Illustrations: DIN TOON

I met the demure ‘You’ve got to give me a second glance’ compelling presence of Amrita Burman, Director, Sunbeam Group of Schools sometime in 2012 at a conference, with hurriedly exchanged cards and a promise of – Hey, we must work together – and kept in touch for a couple of years never letting go of our tryst to meet. The year 2015 saw Vijay and me in her office at Sunbeam Lahartara – an area of Benaras where the poet Sant Kabir was born and raised. Sunbeam hosted a School Leadership Program under CBSE and our module on Change Management caught the attention of all school heads from around Varanasi. Over the years we developed buddy bonds with a few participants from that course, specially Ashoo Kalra, a seraphic soul who continues to help us celebrate Varanasi in its myriad vitalizing forms.

We had checked in at the Benaras Club (1848), its foyer displaying charcoal sketches of legends from the world of music, literature and politics – who were raised on the banks of the Ganga – Ustad Bismillah Khan, Munshi Prem Chand, Madan Mohan Malviya and many other humbling names… Benaras is about all that is superlative for the soul, including the great edifice of education – Benaras Hindu University. Silks and brocades, perfumes and wooden toys, carpets and muslin; everything revolves around the grandiose Ganges, and her 84 mystifying ghats …. You see life and death juxtaposed with each other, both being celebrated with equal fervor.

Benaras brings the burden of choice. If you think you are in the city of Shiva, you are soon reminded that Buddha was here around 528 BCE for his first sermon at Sarnath. Just as you make up your mind to take a boat ride on the Ganges at 6 pm to witness the visual treat of a resplendent Ganga Aarti at Dashashwamedh Ghat, there is an imperceptible nudge to opt instead for the ‘Subah Benaras’, a boat ride at 4 am for welcoming the break of dawn on Assi Ghat… We chose the latter on our first trip , led by the desire for solitude, and giving in to the temptation of some early morning street breakfast.

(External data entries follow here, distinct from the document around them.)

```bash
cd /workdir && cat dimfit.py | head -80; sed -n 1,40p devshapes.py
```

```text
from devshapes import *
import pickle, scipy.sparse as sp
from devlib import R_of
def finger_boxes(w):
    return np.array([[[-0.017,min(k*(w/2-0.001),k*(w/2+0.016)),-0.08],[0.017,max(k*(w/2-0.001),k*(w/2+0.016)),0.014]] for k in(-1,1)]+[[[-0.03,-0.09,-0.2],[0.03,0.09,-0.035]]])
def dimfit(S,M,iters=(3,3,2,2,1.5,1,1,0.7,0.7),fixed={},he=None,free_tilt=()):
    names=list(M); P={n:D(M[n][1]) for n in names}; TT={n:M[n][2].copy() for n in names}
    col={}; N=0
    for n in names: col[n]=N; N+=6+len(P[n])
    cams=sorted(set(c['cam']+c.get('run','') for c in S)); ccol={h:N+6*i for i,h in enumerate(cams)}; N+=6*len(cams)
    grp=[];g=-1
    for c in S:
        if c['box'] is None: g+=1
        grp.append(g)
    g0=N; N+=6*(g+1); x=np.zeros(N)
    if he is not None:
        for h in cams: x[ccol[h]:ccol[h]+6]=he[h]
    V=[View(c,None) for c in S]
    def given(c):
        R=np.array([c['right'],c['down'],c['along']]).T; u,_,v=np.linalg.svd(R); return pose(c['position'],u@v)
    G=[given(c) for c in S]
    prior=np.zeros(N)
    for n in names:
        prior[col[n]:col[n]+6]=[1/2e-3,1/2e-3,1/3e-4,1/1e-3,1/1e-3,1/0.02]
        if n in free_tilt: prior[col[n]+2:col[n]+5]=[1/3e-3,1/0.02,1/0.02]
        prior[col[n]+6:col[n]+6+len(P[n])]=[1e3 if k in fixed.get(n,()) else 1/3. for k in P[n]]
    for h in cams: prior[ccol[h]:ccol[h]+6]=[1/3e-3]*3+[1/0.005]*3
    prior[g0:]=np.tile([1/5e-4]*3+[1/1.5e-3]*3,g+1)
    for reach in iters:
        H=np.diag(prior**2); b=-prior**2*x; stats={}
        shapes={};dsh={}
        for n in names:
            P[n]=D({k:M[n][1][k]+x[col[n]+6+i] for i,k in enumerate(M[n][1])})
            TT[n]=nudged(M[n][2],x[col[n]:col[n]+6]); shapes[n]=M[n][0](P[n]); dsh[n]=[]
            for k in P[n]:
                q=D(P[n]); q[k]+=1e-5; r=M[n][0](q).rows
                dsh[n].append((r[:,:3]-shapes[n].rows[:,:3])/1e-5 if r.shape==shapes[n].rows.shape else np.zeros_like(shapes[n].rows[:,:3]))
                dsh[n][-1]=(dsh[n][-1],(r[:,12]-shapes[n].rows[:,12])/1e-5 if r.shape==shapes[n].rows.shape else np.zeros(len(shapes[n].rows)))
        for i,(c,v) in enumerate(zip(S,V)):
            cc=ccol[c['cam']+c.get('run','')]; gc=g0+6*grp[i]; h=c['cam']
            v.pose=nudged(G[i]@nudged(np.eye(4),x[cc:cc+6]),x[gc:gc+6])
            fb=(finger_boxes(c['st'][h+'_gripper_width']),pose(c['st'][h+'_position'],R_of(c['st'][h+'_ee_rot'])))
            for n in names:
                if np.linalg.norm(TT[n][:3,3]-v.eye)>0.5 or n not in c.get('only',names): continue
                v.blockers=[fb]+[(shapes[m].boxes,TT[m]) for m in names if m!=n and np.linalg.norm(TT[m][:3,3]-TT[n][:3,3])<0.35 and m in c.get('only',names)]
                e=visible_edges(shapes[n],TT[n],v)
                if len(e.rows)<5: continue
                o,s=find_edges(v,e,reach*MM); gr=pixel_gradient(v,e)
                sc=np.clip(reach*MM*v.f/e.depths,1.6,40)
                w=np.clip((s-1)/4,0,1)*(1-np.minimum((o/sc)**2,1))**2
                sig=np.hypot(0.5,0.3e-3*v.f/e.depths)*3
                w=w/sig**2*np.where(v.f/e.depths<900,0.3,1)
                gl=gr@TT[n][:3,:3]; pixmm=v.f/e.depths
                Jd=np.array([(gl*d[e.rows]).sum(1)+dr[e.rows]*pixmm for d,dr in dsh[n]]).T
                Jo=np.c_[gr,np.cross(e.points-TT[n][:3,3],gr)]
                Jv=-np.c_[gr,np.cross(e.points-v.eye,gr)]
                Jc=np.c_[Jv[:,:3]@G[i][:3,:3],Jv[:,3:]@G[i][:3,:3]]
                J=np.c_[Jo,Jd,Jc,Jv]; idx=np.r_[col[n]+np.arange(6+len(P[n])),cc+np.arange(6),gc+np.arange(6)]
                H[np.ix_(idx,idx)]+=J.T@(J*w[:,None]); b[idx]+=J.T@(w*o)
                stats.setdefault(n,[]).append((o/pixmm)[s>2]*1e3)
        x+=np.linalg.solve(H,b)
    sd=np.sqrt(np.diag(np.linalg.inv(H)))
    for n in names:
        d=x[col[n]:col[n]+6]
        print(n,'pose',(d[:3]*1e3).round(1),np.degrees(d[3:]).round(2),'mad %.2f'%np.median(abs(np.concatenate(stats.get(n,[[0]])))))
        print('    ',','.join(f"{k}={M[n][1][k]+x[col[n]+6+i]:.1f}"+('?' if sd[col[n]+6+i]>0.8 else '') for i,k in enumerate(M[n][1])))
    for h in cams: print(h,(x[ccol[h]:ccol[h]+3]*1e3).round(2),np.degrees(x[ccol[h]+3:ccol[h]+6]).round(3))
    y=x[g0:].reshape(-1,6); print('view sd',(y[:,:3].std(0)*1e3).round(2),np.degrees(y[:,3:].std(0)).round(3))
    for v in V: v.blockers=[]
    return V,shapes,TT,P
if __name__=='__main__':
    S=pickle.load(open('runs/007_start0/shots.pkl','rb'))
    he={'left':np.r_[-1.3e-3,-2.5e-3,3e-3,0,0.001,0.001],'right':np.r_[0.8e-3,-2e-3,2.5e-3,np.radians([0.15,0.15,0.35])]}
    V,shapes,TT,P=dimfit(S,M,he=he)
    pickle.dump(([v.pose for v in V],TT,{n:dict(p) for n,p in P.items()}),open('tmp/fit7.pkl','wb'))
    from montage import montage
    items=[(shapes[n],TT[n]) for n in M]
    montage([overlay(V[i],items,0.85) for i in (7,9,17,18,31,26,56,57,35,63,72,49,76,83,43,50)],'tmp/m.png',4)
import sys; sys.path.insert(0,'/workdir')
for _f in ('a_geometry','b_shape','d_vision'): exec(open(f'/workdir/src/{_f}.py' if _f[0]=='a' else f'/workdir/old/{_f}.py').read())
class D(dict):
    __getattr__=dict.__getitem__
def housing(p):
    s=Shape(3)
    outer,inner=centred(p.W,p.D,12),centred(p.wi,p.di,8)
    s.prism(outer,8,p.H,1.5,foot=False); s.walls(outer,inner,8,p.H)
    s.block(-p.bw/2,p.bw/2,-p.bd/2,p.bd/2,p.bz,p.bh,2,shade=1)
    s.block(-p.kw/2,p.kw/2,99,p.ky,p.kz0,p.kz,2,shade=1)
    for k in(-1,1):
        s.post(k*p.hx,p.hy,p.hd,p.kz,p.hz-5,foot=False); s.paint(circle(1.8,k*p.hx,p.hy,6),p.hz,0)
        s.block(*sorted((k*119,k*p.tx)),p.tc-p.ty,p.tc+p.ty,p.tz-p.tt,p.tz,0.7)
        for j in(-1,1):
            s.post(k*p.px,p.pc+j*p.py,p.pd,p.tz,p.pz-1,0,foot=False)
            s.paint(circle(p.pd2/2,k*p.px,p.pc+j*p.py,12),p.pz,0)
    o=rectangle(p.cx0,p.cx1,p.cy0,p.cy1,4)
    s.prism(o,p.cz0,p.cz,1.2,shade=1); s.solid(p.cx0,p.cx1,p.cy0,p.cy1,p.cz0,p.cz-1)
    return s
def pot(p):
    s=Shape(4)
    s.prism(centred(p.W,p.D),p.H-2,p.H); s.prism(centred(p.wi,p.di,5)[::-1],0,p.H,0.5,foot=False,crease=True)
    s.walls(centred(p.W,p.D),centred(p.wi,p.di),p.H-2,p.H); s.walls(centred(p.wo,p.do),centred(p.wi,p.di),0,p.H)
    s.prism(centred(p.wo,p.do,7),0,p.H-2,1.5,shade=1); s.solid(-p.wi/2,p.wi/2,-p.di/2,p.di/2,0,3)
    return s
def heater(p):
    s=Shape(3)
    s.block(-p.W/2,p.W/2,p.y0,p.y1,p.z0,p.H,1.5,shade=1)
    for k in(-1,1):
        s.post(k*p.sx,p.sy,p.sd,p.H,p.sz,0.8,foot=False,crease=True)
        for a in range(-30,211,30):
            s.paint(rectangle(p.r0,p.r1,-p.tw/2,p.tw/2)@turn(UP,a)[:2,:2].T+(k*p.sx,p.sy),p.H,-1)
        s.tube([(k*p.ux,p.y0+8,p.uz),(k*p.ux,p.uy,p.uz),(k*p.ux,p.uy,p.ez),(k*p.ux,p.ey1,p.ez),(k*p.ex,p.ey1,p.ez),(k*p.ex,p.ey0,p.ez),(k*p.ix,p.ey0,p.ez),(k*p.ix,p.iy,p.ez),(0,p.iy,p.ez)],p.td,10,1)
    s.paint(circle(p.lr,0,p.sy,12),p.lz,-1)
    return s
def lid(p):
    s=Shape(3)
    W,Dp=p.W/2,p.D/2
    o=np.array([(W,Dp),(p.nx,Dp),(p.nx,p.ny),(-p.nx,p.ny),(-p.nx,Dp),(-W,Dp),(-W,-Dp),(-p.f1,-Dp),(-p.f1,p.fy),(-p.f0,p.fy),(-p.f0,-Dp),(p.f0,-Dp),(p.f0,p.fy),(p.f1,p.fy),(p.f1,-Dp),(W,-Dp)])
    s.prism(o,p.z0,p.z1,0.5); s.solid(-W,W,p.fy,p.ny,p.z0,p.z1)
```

Waking to unmistakable excitement as you hear a knock on your door at 3.30 am, you open yourself to the freezing winter air; take a drive into Chowk, scamper down the empty steps of the ghat at that hour, and step into an unsteady boat which leaves its anchor to embrace the Ganges. The boatman is all wrapped in woollens, his coarse hands cracking and worn as he rows the oars, yet with a song on his lips as his boat sways gently to the chants of distant bells of awakening shrines; the silence … the dip of oar into water … water dripping off the oars between strokes. This stays with you as you take in the breathless beauty of the river and the endless ghats. The boat anchors at Assi Ghat at the peep of day, to partake of the aarti at Assi , where the air is saturated with prayers and dreams. Subah Benaras becomes an ethereal experience as the sun rises on the waters, turning the Ganges into a florid orange.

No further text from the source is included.